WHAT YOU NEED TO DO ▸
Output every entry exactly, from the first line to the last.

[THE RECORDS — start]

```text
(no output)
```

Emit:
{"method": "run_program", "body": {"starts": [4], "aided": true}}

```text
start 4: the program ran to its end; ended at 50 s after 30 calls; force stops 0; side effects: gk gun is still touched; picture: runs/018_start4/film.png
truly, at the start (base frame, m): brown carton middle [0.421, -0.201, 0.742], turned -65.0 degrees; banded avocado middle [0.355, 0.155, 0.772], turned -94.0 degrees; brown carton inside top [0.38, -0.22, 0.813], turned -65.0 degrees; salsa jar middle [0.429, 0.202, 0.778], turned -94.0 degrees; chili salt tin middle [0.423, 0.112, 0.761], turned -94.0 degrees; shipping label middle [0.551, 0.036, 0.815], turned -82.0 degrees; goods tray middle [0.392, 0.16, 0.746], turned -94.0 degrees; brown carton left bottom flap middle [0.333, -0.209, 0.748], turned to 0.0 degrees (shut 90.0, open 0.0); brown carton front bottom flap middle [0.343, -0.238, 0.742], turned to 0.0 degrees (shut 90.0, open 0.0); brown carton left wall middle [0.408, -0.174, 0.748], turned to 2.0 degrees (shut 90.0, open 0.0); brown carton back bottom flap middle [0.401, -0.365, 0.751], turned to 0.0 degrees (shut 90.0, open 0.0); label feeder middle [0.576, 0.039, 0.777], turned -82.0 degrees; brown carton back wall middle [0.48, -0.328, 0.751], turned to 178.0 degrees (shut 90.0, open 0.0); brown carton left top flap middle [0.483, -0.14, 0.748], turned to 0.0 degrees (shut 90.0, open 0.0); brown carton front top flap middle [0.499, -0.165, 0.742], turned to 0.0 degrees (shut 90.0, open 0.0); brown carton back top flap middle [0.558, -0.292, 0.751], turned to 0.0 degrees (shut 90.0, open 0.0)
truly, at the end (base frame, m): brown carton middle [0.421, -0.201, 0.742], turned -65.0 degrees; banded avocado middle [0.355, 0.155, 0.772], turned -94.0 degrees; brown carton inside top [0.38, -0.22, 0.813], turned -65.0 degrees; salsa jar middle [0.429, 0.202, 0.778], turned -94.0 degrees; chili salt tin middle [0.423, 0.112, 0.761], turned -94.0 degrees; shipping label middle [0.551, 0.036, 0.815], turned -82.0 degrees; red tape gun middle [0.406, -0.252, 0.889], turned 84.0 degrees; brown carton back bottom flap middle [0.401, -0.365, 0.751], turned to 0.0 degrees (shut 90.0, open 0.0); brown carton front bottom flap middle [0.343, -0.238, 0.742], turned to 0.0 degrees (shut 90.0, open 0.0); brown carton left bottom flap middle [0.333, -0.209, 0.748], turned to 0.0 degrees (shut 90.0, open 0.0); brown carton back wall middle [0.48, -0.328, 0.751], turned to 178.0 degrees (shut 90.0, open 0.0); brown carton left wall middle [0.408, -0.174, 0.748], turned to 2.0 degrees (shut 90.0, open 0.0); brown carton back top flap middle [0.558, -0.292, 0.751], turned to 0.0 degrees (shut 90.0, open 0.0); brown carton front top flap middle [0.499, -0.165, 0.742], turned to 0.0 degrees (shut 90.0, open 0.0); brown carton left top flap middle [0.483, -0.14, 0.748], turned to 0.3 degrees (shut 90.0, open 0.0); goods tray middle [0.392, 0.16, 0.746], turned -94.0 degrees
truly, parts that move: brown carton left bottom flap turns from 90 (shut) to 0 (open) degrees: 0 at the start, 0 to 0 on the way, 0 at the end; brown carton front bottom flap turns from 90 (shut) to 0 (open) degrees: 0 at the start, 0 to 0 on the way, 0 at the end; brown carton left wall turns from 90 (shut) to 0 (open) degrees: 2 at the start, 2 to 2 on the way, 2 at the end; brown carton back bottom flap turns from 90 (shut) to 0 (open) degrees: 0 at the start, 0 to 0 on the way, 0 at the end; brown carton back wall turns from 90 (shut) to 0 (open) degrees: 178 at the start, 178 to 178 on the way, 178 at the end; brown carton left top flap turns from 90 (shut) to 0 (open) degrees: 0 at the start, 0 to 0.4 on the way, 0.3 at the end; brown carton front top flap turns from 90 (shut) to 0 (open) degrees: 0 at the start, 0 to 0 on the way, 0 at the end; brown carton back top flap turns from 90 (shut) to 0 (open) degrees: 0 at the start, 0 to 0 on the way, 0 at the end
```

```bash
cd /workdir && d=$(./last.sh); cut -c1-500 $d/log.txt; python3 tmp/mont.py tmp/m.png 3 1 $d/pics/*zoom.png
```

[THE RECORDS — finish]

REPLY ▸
```text
(no output)
```

Emit:
{"method": "run_program", "body": {"starts": [4], "aided": true}}

```text
start 4: the program ran to its end; ended at 50 s after 30 calls; force stops 0; side effects: gk gun is still touched; picture: runs/018_start4/film.png
truly, at the start (base frame, m): brown carton middle [0.421, -0.201, 0.742], turned -65.0 degrees; banded avocado middle [0.355, 0.155, 0.772], turned -94.0 degrees; brown carton inside top [0.38, -0.22, 0.813], turned -65.0 degrees; salsa jar middle [0.429, 0.202, 0.778], turned -94.0 degrees; chili salt tin middle [0.423, 0.112, 0.761], turned -94.0 degrees; shipping label middle [0.551, 0.036, 0.815], turned -82.0 degrees; goods tray middle [0.392, 0.16, 0.746], turned -94.0 degrees; brown carton left bottom flap middle [0.333, -0.209, 0.748], turned to 0.0 degrees (shut 90.0, open 0.0); brown carton front bottom flap middle [0.343, -0.238, 0.742], turned to 0.0 degrees (shut 90.0, open 0.0); brown carton left wall middle [0.408, -0.174, 0.748], turned to 2.0 degrees (shut 90.0, open 0.0); brown carton back bottom flap middle [0.401, -0.365, 0.751], turned to 0.0 degrees (shut 90.0, open 0.0); label feeder middle [0.576, 0.039, 0.777], turned -82.0 degrees; brown carton back wall middle [0.48, -0.328, 0.751], turned to 178.0 degrees (shut 90.0, open 0.0); brown carton left top flap middle [0.483, -0.14, 0.748], turned to 0.0 degrees (shut 90.0, open 0.0); brown carton front top flap middle [0.499, -0.165, 0.742], turned to 0.0 degrees (shut 90.0, open 0.0); brown carton back top flap middle [0.558, -0.292, 0.751], turned to 0.0 degrees (shut 90.0, open 0.0)
truly, at the end (base frame, m): brown carton middle [0.421, -0.201, 0.742], turned -65.0 degrees; banded avocado middle [0.355, 0.155, 0.772], turned -94.0 degrees; brown carton inside top [0.38, -0.22, 0.813], turned -65.0 degrees; salsa jar middle [0.429, 0.202, 0.778], turned -94.0 degrees; chili salt tin middle [0.423, 0.112, 0.761], turned -94.0 degrees; shipping label middle [0.551, 0.036, 0.815], turned -82.0 degrees; red tape gun middle [0.406, -0.252, 0.889], turned 84.0 degrees; brown carton back bottom flap middle [0.401, -0.365, 0.751], turned to 0.0 degrees (shut 90.0, open 0.0); brown carton front bottom flap middle [0.343, -0.238, 0.742], turned to 0.0 degrees (shut 90.0, open 0.0); brown carton left bottom flap middle [0.333, -0.209, 0.748], turned to 0.0 degrees (shut 90.0, open 0.0); brown carton back wall middle [0.48, -0.328, 0.751], turned to 178.0 degrees (shut 90.0, open 0.0); brown carton left wall middle [0.408, -0.174, 0.748], turned to 2.0 degrees (shut 90.0, open 0.0); brown carton back top flap middle [0.558, -0.292, 0.751], turned to 0.0 degrees (shut 90.0, open 0.0); brown carton front top flap middle [0.499, -0.165, 0.742], turned to 0.0 degrees (shut 90.0, open 0.0); brown carton left top flap middle [0.483, -0.14, 0.748], turned to 0.3 degrees (shut 90.0, open 0.0); goods tray middle [0.392, 0.16, 0.746], turned -94.0 degrees
truly, parts that move: brown carton left bottom flap turns from 90 (shut) to 0 (open) degrees: 0 at the start, 0 to 0 on the way, 0 at the end; brown carton front bottom flap turns from 90 (shut) to 0 (open) degrees: 0 at the start, 0 to 0 on the way, 0 at the end; brown carton left wall turns from 90 (shut) to 0 (open) degrees: 2 at the start, 2 to 2 on the way, 2 at the end; brown carton back bottom flap turns from 90 (shut) to 0 (open) degrees: 0 at the start, 0 to 0 on the way, 0 at the end; brown carton back wall turns from 90 (shut) to 0 (open) degrees: 178 at the start, 178 to 178 on the way, 178 at the end; brown carton left top flap turns from 90 (shut) to 0 (open) degrees: 0 at the start, 0 to 0.4 on the way, 0.3 at the end; brown carton front top flap turns from 90 (shut) to 0 (open) degrees: 0 at the start, 0 to 0 on the way, 0 at the end; brown carton back top flap turns from 90 (shut) to 0 (open) degrees: 0 at the start, 0 to 0 on the way, 0 at the end
```

```bash
cd /workdir && d=$(./last.sh); cut -c1-500 $d/log.txt; python3 tmp/mont.py tmp/m.png 3 1 $d/pics/*zoom.png
```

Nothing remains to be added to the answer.